The name Desert Suave is so terrible to me I wince at the thought of someone asking what I’m wearing. It reads like google translate had its way with an excellent name in another language. If this had been a bottle covered in graffiti and maybe an animal paste-up (that’s a graffiti term for all you cool cats), then the name would have been ironic. But no, the pillars of serious architectural posturing are not being ironic. Let me assure you though that Desert Suave does smell like the fantasy oasis of the ad copy, perhaps the one Camel cigarettes wanted you to imagine, and it IS very suave. I’m pretty sure Lawrence of Arabia’s corner shop smells exactly like this. Desert Suave is overwhelmingly dates and dried fruit soaked in syrups and orange blossom water. It’s not particularly sweet because this is a not a dessert, it’s the raw ingredients of a dessert and perhaps some truly excellent naan. Cardamom is wonderfully present, as well as wafts of saffron. Apparently, Desert Suave has a toasted sesame seed note that I almost imagine I can smell.

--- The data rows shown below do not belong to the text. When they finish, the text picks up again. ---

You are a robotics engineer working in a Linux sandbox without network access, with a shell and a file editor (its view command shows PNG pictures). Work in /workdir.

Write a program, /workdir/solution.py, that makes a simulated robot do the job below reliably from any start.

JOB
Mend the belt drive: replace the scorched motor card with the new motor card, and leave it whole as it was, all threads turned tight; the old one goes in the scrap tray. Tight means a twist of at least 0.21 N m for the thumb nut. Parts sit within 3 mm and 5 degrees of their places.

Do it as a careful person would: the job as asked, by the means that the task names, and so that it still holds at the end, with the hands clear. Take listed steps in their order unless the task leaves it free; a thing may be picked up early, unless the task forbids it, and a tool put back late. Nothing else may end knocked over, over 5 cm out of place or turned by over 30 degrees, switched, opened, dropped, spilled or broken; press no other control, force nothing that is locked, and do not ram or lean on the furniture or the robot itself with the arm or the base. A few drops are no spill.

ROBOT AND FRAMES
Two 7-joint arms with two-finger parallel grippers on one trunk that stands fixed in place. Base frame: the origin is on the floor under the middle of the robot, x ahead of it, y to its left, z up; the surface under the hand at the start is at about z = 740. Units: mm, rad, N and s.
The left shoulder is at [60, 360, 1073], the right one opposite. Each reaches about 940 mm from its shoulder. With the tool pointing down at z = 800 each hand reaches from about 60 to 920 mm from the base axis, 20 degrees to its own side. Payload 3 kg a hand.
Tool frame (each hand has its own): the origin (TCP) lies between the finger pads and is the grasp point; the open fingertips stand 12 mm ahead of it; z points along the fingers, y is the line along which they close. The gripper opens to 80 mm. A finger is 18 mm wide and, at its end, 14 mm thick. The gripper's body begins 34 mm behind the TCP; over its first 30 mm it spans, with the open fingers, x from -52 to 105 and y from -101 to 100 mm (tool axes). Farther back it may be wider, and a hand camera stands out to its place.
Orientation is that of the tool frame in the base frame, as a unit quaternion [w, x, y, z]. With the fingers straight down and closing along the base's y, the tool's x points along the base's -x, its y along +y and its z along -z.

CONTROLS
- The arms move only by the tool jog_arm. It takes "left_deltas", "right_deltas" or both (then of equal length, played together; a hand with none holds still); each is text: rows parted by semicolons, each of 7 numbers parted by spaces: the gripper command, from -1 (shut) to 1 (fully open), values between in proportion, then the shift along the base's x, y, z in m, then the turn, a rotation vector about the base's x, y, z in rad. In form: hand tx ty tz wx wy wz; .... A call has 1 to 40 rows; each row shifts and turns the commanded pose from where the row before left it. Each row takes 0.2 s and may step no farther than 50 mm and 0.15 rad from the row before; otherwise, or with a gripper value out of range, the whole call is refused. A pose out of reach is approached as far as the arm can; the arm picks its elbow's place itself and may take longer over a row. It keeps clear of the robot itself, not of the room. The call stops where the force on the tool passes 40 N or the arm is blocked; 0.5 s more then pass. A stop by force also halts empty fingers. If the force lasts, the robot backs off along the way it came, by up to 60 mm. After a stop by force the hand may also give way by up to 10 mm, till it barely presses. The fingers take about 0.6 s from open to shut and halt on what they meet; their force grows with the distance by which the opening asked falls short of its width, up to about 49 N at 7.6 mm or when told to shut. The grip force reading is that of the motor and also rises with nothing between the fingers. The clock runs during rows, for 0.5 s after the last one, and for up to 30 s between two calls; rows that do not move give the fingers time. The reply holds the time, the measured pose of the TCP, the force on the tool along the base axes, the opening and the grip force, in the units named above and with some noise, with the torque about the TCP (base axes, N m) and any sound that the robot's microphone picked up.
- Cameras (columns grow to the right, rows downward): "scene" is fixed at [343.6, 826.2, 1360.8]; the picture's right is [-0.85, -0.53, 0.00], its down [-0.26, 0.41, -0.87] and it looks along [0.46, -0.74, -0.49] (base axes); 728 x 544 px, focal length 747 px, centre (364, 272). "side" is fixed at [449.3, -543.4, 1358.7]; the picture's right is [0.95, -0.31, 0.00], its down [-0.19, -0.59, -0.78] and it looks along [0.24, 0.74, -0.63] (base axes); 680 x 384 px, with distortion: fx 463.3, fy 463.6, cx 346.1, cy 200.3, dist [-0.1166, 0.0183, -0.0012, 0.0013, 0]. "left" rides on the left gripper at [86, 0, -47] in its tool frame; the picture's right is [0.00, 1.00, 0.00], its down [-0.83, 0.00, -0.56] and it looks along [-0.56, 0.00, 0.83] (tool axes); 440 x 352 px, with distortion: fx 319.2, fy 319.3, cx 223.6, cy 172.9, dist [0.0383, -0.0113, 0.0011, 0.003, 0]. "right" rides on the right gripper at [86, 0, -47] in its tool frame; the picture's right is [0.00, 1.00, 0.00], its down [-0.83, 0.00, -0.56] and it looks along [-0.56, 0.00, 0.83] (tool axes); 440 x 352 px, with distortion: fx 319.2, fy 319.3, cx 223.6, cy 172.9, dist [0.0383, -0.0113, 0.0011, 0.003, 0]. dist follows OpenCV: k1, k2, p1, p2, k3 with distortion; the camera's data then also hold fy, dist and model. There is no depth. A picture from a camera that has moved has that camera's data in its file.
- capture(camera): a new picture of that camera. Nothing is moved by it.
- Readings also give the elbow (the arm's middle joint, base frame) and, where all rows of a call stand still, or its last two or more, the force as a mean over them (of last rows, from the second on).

Liquides Imaginaires Desert Suave

This is a very rich scent. Rich is such a beautiful perfume word, don’t you think? It’s different then “dense” or “luxurious” or “multi-layered”. There is not a lot of progression in Desert Suave, but 12 hours later I’m left with a sweet balsam that is most pleasing. I enjoy how literal this scent is, though it is going for a souk vibe, it is highly focused and never becomes just another oriental. There’s no oud or patchouli, just luminous warm resins, dates and dried fruit. If they had upped the cumin, it would have been skank heaven, but I found the cumin almost undetectable. Perhaps they could release a cumin soaked flanker, Desert Siren, so I could again be traumatized by the name but love everything inside the bottle.

I’ve been very happy with this house, and I’m going to continue exploring it, bottle dorkiness be damned!

Liquides Imaginaires Desert Suave (Quentin Bisch and Nisrine Grillie, 2018)

Top Notes: Indian cardamom, Italian mandarin, clove, cumin, black pepper, saffron
Middle Notes: African orange blossom, rose, geranium, date
Base Notes: Spanish cistus, toasted sesame seed, atlas cedarwood, musk

Image: my own

16 thoughts on “Liquides Imaginaires Desert Suave

  1. That sounds really nice. This brand has never been one I’ve sent off for samples; same reaction as you. But now I’m curious. What is your other bottle?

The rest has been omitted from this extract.